Хайрт вытащил из-за пазухи сверток и протянул мне.
– Сразу посмотрите? Или, может быть, мне уйти?
Я подумал, что это может оказаться нечто, связанное с Машиной. Тем не менее сказал:
– Нет, генерал, оставайтесь.
Мы оба рассмеялись, когда до нас дошло, что я, полковник, сейчас указываю генералу, что ему делать. Потом я развернул сверток.
Это оказалась цепь.
Замкнутая цепочка из какого-то легкого металла, слишком большая, чтобы надеть ее на руку как браслет, и слишком маленькая, чтобы повесить на шею. Абсолютно бесполезная вещь… почему Эйгрен прислал ее мне?
– Вы знаете, что это может означать? – генерал, должно быть, заметил удивление на моем лице.
– Понятия не имею, – я покрутил цепочку в руках и отложил в сторону. – Он передавал мне что-нибудь на словах?
– Только пожелал вам удачи. "Пускай он окажется более удачливым, чем я." Вот как он сказал.

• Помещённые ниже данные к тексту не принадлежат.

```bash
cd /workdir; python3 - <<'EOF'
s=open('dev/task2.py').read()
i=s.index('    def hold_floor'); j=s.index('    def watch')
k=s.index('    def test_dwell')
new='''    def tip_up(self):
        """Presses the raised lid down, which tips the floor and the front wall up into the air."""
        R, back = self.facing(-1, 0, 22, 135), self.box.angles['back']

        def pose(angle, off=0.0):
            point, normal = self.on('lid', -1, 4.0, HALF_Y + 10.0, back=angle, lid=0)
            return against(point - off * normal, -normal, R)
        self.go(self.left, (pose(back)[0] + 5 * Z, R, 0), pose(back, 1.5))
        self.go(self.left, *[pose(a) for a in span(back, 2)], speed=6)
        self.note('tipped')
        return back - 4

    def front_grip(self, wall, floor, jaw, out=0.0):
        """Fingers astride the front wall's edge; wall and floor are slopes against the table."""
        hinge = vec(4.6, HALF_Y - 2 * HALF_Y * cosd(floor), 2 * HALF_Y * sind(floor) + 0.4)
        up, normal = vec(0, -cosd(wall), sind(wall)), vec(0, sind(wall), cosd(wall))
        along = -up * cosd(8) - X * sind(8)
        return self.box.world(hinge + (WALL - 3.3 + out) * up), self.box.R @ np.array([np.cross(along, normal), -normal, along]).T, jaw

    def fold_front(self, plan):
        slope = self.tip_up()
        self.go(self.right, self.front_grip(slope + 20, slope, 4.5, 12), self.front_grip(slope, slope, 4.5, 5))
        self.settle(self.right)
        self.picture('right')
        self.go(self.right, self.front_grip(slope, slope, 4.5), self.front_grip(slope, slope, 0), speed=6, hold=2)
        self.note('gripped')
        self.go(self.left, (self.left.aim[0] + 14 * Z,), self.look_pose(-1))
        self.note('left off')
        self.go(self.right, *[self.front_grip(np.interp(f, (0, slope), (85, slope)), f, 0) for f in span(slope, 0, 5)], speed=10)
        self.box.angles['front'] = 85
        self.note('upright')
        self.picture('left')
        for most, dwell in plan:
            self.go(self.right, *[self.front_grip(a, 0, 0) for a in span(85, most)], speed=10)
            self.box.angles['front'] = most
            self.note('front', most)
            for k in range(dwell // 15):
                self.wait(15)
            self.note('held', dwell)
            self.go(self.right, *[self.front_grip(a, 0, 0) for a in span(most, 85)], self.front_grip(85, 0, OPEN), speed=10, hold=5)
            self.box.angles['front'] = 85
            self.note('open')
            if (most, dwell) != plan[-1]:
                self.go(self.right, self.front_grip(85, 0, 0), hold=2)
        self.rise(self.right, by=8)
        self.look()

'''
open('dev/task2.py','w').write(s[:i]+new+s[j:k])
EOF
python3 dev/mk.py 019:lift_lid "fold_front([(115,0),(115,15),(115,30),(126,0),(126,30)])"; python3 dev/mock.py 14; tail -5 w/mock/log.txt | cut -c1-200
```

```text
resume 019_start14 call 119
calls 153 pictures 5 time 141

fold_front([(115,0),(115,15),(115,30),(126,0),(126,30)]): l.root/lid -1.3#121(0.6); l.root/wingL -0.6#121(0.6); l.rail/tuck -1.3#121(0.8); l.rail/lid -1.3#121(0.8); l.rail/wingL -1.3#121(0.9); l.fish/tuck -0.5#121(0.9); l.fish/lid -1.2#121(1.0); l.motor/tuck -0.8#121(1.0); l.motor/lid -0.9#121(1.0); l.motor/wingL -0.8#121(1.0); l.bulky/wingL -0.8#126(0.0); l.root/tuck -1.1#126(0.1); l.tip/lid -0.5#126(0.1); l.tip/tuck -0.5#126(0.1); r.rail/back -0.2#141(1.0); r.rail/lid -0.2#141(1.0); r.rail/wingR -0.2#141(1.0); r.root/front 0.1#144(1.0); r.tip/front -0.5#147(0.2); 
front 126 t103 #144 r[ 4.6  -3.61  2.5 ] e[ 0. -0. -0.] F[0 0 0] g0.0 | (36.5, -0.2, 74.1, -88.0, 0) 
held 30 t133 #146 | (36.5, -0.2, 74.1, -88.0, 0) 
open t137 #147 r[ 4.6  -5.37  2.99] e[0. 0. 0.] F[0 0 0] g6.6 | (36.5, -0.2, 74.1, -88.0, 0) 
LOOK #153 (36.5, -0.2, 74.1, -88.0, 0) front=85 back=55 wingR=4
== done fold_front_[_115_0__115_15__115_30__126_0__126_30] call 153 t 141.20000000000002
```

– Что ж, я ему благодарен. За все.
Мы помолчали из вежливости перед покойником.
– Завтра все войско снимается с лагеря, так что постарайтесь к тому времени твердо стоять на ногах. Здесь и без вас хватает тяжело раненых… Эх, как жаль, что мы проиграли сражение! А ведь могли, могли же! Если бы он дал мне пушки… Эх-х…
– Десять пушек не изменили бы исход сражения, – сказал я, сам толком не понимая, почему упомянул именно десять, а не пять или дюжину.
– Это он вам так говорил, да? И почему он меня никогда не слушал! Ха, надо было ему умереть, чтобы назвать меня достойным продолжателем дела наших предков… – за этим последовал загадочный рык. – Так что постараемся, чтобы наше продолжение вышло достойным самих Индаймера и Хейвена!
– Что ж, – сказал я, – у нас есть для этого целая вечность.
Теперь удивление отразилось на лице генерала:
– Странный вы какой-то, полковник Камбран.